If $\{v_1, ... , v_k\}$ independent, then $\{Av_1, ... , Av_k\}$ is independent So I have to prove the following:

Given an invertible $n\times n$ matrix $A$ and vectors $v_1, \ldots ,v_k$. If $\{v_1, \ldots , v_k\}$ is independent, then $\{Av_1, ... , Av_k\}$ is independent too. 

Can anyone help me? I wanted to use the definition of independency: 
$x_1v_1 + \cdots + x_kv_k = 0$ if and only if every $x_i=0$. But not sure how to get further.
 A: $x_1Av_1 + \cdots + x_kAv_k = 0$ implies $A(x_1v_1+\cdots+x_kv_k) = 0$ which implies $A^{-1}A(x_1v_1+\cdots+x_kv_k) = 0$ which implies $x_1v_1+\cdots+x_kv_k=0$ which implies $x_1=\cdots=x_k=0$.
A: If $A$ is invertible, then multiplication by $A$ is a linear map $K^n\to K^n$, and multiplication by $A^{-1}$ is its inverse, so it is an isomorphism of vector spaces (in other words an automorphism of $K^n$). Properties like being linearly independent are preserved under isomorphisms.
In this case concretely, you might show that some family of scalars $\lambda_1,\ldots,\lambda_k$ define a nontrivial relation between $v_1,\ldots,v_k$ (in other words if the $\lambda_i$ are not all zero and $\lambda v_1+\cdots+\lambda_kv_k=0$) if and only if they define a nontrivial relation between $Av_1,\ldots,Av_k$. This is immediate from linearity.
A: Another way to put it, using rank properties of matrices:
Form the $n\times k$ matrix $V$ with the vectors $v_i$ as columns. Now $\{v_1,\ldots,v_k\}$ linearly independent translates to rank$(V)=k$, while $\{Av_1,\ldots,Av_k\}$ linearly dependent translates to rank $AV<k$. But as $V=(A^{-1}A)V=A^{-1}(AV)$,
$$k=\text{rank}(V)\leq\min(\text{rank}(A^{-1}),\text{rank}(AV))<k,$$
a contradiction.
A: Related, but ultimately all the same.
An $n \times n$ matrix $V \to W$ with $V,W$ $n$-dimensional can be realized as a map
$T:\mathbb R^n \to \mathbb R^n$, in  which case a linear transformation just sends basis elements to some linear combination of other basis elements. The requirementsa
$e_i \mapsto \alpha_{i_1} e_1+\cdots\alpha_{i_n}e_n$, but then take
$\sum_{i} a_i(\alpha_{i_1} e_1+\cdots\alpha_{i_n}e_n)$ and note that we basically still have some linear combination of the original basis vectors.

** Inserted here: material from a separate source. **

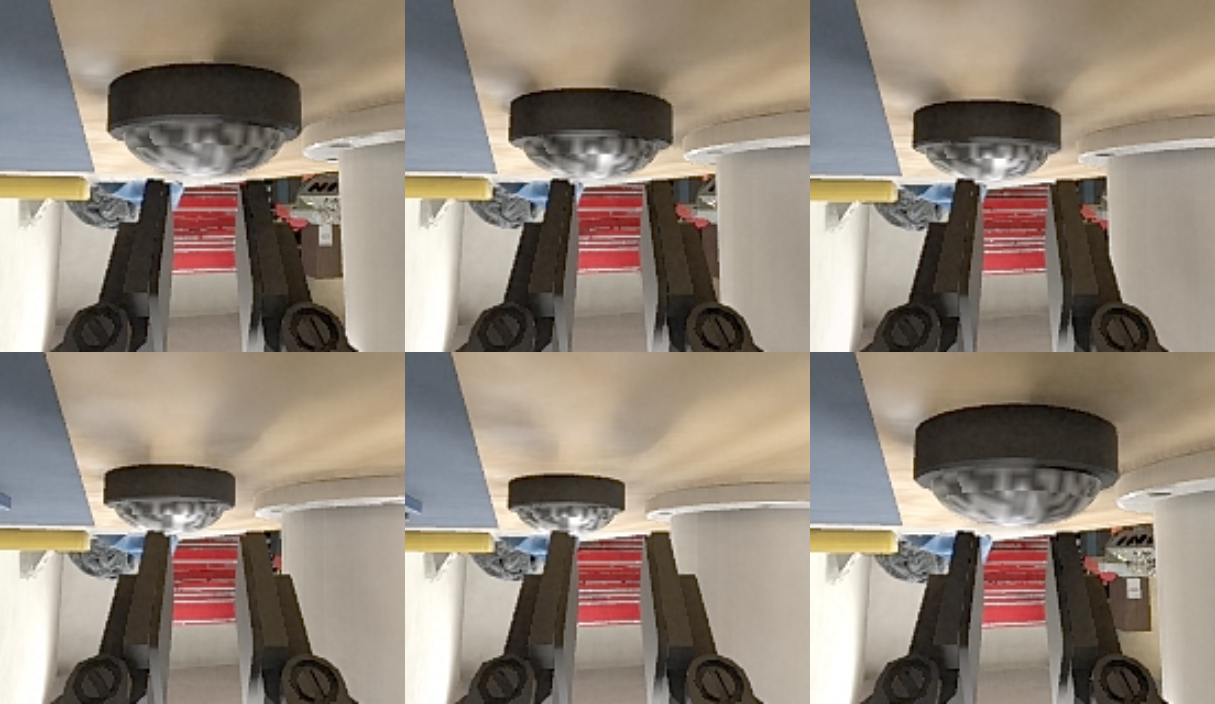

A related idea to Kenny Lau's answer: recall that a linear map is injective if and only if its kernel is trivial.
Then for some linear combination, $0=a_1Ae_1 \dots a_nAe_n=A(a_1e_1+\dots a_ne_n) \implies a_1 e_1+\dots+a_ne_n=0$
since it is ane element of the kernel.